It’s a seller’s dream getting multiple offers pouring in all at the same time. However, when it comes time to evaluate these offers and pick the best one, suddenly things become a lot more challenging.
Here are some guidelines to evaluating multiple offers so you wind up with the best one.
Which Buyers Are Pre-Approved?
When it comes to choosing from multiple offers on your house, the highest bidder isn’t necessarily the best choice. While you might see dollar signs when an extremely high bid comes in, this doesn’t mean that the deal will go through. Maybe the buyer will get cold feet and bail on you at the last minute before you have a chance to counter offer, or maybe they just don’t have the financial backing to support such a high offer.
The last thing you want to do is go with the highest bidder only to have to put your home back on the market because their financing fell through. By accepting an offer from a pre-approved buyer, you’ll be reassured that a mortgage lender has already agreed to cover the mortgage. Of course, a pre-approval isn’t necessarily a guarantee, but it places a lot more confidence in a buyer’s ability to secure a loan versus a buyer with no pre-approval.
If none of the bidders are pre-approved, you should get more detailed information about their finances, and set a time limit for them to apply for a loan before finalizing the purchase agreement.
Who’s Got the Biggest Deposit and Down Payment?

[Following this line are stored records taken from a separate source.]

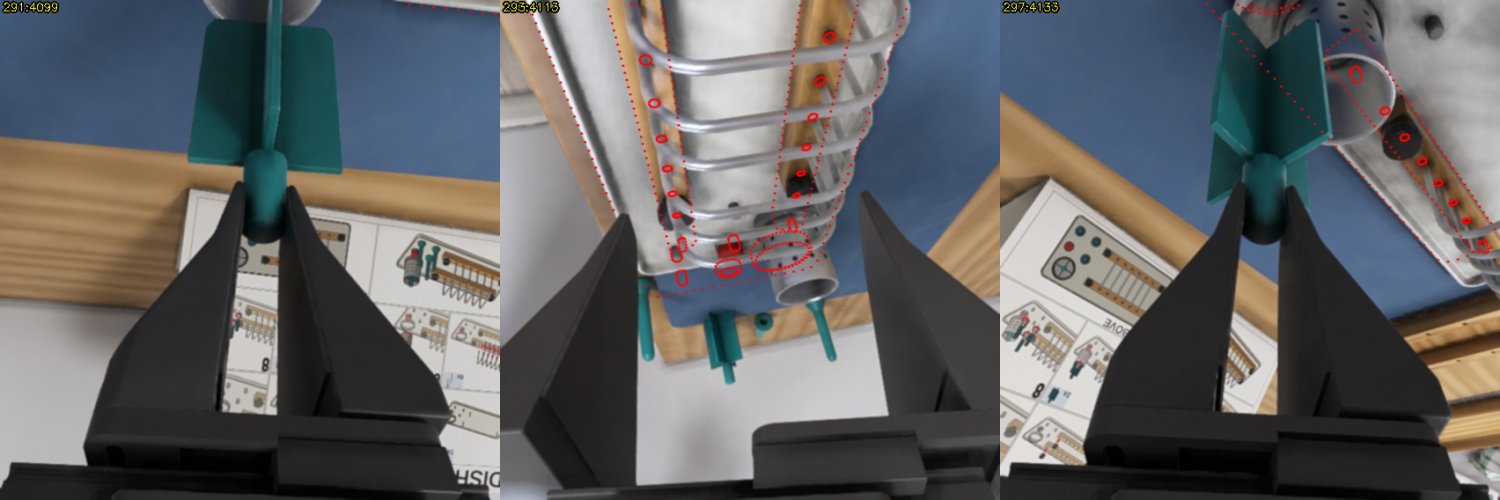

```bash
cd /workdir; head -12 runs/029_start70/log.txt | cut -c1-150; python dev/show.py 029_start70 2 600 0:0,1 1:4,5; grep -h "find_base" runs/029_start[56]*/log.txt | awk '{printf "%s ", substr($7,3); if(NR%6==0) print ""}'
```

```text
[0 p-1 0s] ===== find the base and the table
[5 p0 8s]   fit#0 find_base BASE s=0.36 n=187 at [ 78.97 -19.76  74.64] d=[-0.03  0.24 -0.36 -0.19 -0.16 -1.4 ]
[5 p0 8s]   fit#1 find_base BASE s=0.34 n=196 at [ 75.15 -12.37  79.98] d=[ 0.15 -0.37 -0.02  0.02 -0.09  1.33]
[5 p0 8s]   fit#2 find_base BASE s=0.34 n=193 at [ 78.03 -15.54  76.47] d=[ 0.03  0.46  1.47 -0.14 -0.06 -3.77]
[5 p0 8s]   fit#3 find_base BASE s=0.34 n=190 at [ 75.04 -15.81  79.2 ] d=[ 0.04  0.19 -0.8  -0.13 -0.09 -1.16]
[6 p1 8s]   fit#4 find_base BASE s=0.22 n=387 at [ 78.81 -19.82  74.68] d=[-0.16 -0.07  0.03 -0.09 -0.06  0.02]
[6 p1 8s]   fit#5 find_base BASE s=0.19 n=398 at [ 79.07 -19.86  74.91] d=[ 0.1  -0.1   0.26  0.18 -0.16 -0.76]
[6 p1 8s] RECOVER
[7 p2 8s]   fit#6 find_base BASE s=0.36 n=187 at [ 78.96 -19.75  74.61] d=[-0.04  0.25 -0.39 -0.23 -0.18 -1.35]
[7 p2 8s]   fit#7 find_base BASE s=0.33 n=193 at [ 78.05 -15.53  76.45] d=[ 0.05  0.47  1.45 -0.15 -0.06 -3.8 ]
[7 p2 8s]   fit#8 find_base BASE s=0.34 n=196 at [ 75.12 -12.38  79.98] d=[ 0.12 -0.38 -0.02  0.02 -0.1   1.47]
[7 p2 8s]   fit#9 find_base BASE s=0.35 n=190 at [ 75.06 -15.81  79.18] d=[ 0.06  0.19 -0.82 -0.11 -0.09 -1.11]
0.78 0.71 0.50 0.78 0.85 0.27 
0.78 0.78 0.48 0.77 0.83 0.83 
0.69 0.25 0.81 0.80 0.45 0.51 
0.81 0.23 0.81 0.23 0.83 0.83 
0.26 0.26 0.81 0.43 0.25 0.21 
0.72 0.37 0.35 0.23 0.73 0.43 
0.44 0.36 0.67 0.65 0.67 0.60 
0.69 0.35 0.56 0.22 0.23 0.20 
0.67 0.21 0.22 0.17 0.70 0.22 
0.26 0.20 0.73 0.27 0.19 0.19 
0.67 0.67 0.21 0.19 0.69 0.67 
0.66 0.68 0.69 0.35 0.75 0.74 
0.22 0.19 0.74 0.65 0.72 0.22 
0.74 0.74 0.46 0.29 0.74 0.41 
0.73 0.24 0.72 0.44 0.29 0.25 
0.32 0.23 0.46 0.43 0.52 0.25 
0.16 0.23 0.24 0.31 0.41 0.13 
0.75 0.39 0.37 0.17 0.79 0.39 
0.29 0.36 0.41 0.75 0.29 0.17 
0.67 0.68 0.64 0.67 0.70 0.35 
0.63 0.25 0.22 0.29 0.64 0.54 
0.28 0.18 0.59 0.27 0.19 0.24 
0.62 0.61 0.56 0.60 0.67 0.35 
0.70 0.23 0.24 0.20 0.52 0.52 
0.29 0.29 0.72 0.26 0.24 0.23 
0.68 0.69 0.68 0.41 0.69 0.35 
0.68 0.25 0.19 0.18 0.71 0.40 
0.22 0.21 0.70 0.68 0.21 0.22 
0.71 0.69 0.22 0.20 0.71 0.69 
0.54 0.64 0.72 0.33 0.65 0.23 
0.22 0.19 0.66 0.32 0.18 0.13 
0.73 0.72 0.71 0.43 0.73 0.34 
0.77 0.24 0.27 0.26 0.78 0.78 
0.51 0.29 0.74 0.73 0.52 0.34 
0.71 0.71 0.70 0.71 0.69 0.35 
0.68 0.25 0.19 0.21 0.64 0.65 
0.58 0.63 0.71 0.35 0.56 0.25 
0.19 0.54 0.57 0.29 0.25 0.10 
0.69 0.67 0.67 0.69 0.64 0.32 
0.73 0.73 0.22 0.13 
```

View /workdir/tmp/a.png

There are a bunch of factors to look at when evaluating the best offer. Of course, the offer price is a biggie. But there are also other things to look at, such as the size of the deposit and down payment. When it comes to the deposit, the bigger the better (obviously!). Buyers who put a fat deposit up front are showing that they’re serious about the house, and showing up with a deposit in the form of a certified check at the time of offer presentation is even more impressive. If they are unable to follow through with the agreement after your home has been sold firm, you keep that deposit amount.
A sizable down payment also shows the seriousness of the buyer. Anything from 20% and up signifies the real deal. At the end of the day, what you’re looking for are liquid assets; that is, those that are readily available, such as cash in the bank. This is much more attractive than ‘frozen’ assets which are funds that are tied up in investments and stocks, and not readily accessible.
Which Closing Date Jives With Your Needs?
Agreeing on a closing date that suits your needs is an important factor that goes into determining which offer to choose. Let’s say you’ve already bought a house, and you take possession of it next month. Ideally, you’d like a closing date in or around the date your new mortgage comes into effect. You might get an offer with a very attractive price, deposit and downpayment, but if they can’t close until four or five months down the road, you’ll have two mortgages to carry for a few months, which can be really costly.
On the other hand, let’s say you haven’t bought a house yet, or haven’t even started looking. An offer with a tight closing date won’t give you nearly enough time to find the right home, and take possession of it.
If the closing date comes before you’re ready to move out of your home, identify what the lender’s rent-back policy might be. A rent-back is the amount of time you’re allowed to remain in your house after the close of escrow. These time frames are usually 30 days, although some lenders might permit up to 60 days.
Use the Terms of Other Offers to Negotiate With Your Best Buyer
If you’ve got a few offers to look at, the prices might range from low-ballers to well over-asking. Obviously, the more offers you get, the more you have to work with. Once you’ve gone through all the terms of each offer and identified the ones that stand out above the rest, your real estate agent can go back to the buyers’ agents and tell them how many offers have been registered, and will let the top two buyers know that they are in the running to win the bidding war.
This will potentially make these buyers want the house even more, after which you could realistically squeeze a little more money out of them. If you’ve got a low-priced offer that has a quick closing and zero contingencies, your agent can leverage these terms with the higher-priced buyers. Taking all prices and terms of each offer and trying to get one buyer to give you the best of each can have you walking away with a very attractive deal.
A multiple offer scenario is a desirable spot to be in when you’re selling your home, but it can be a complicated one if you don’t have an experienced real estate agent helping you call the shots. A good Realtor who is familiar with all of these issues and can help you evaluate and pick the very best offer out of the bunch. When you’ve got more than one interested buyer coming in at the same time, you’re more likely to get the most favorable terms and conditions for a successful sale.